星外企業によるルビコン進駐のどさくさに紛れ
一攫千金を求めて密航してきた独立傭兵
ノーザークは自分の金と他人の金を区別しない
独特の経済感覚を備えており
借金を抱えては踏み倒すことを続けている
その甲斐あって彼の機体は常に企業の新製品で
固められており本人はそれを 「信用の拡大」 と嘯いている

 わたしが今作のアーマードコアにおいて、最も気になった人物のひとりであるノーザークのアリーナにおける説明文。表面的なみかたをすれば「単にお金にルーズな詐欺師」のような印象をうけるが、わたしはひと目みたときから、制作者はこのキャラクターを通して作品の世界観を端的に説明したいのだろうな、と感じた。


思考実験

 では、先ほどの「飢えが満ちる」につづき、「お金が貯まる」という表現はどうだろう。案外しっくりくるのではないだろうか。
 自分の体を動かし汗水ながして稼いだお金だ、という強い実感があれば「お金を貯める」という表現をつかいたくなるだろうが、よほど意識していなければ、自然と前者をつかいそうになりはしないだろうか。

 もっというと、世の中には労力を支払わなくても、勝手に増えていくお金というものもある。
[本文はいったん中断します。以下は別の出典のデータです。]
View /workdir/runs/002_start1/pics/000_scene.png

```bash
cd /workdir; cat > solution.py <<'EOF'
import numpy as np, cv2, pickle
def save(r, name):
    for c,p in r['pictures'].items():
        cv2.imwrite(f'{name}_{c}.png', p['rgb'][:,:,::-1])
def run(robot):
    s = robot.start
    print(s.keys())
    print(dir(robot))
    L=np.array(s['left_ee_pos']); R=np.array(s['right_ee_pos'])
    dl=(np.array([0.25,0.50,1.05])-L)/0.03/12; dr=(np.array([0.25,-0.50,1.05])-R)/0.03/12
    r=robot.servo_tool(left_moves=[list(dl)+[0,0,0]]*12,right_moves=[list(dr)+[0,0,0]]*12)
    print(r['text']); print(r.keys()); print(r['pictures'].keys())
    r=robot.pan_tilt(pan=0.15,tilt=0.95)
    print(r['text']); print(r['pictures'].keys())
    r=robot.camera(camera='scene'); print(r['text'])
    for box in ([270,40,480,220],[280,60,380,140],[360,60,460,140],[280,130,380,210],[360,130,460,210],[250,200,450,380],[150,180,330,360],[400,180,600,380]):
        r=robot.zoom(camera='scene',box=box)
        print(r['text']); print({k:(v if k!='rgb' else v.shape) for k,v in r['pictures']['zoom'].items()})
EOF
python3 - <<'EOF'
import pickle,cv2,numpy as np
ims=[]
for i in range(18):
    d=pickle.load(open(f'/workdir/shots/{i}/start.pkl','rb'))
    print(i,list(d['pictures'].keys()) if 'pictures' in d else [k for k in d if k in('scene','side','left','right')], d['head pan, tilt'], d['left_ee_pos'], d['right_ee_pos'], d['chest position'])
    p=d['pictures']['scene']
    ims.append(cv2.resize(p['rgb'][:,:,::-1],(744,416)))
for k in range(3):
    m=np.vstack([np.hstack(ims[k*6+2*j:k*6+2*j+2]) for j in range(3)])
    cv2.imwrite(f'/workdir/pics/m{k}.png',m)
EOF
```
銀行の利子や、株式の売買によって得られたお金などは、そのひとつだろう。
 では、自ら労力を払って手に入れたわけではない、そのお金は誰のお金だろうか。
 もちろん、これはあくまでも思考実験で、実際に自分で働いて手にしたお金を「元手」にしているのだから、自分の財産だと主張することにはなんの不自然もない。

 では、仮にあなたが”作家”や”漫画家”だとして、AIを用いて”作品”をつくった場合、その著作権は誰に属するのだろうか。もちろん、商業作であれば出版社が著作権を管理することにはなるだろう。仮にこれを個人で管理していて、著作権の使用料によってお金を得たとする。このお金は誰のものだろう。
 また、仮にあなたが”プロゲーマー”だとして、よくできたチートツールを用いて大きな大会で優勝し、優勝賞金と名声を得たとする。そのお金と名声は、あなたの財産といえるだろうか。 


宇宙時代

 今作のアーマードコアは、人類が宇宙に入植した後の世界を描いている。作品世界の中核となる人型兵器ACはもちろん、科学技術が極めて高い水準に達していることは容易に想像できる。
 一方で、物語の舞台となるルビコンⅢは、かつて「アイビスの火」とよばれる大災禍にみまわれた影響で大地は荒廃し、かろうじて生き延びた人たちが、資源採掘や鉄鋼業のようなものを生業としながら、生活している。
 作中登場する「エルカノ」や「BOWS」は、ルビコンⅢ土着の企業だ。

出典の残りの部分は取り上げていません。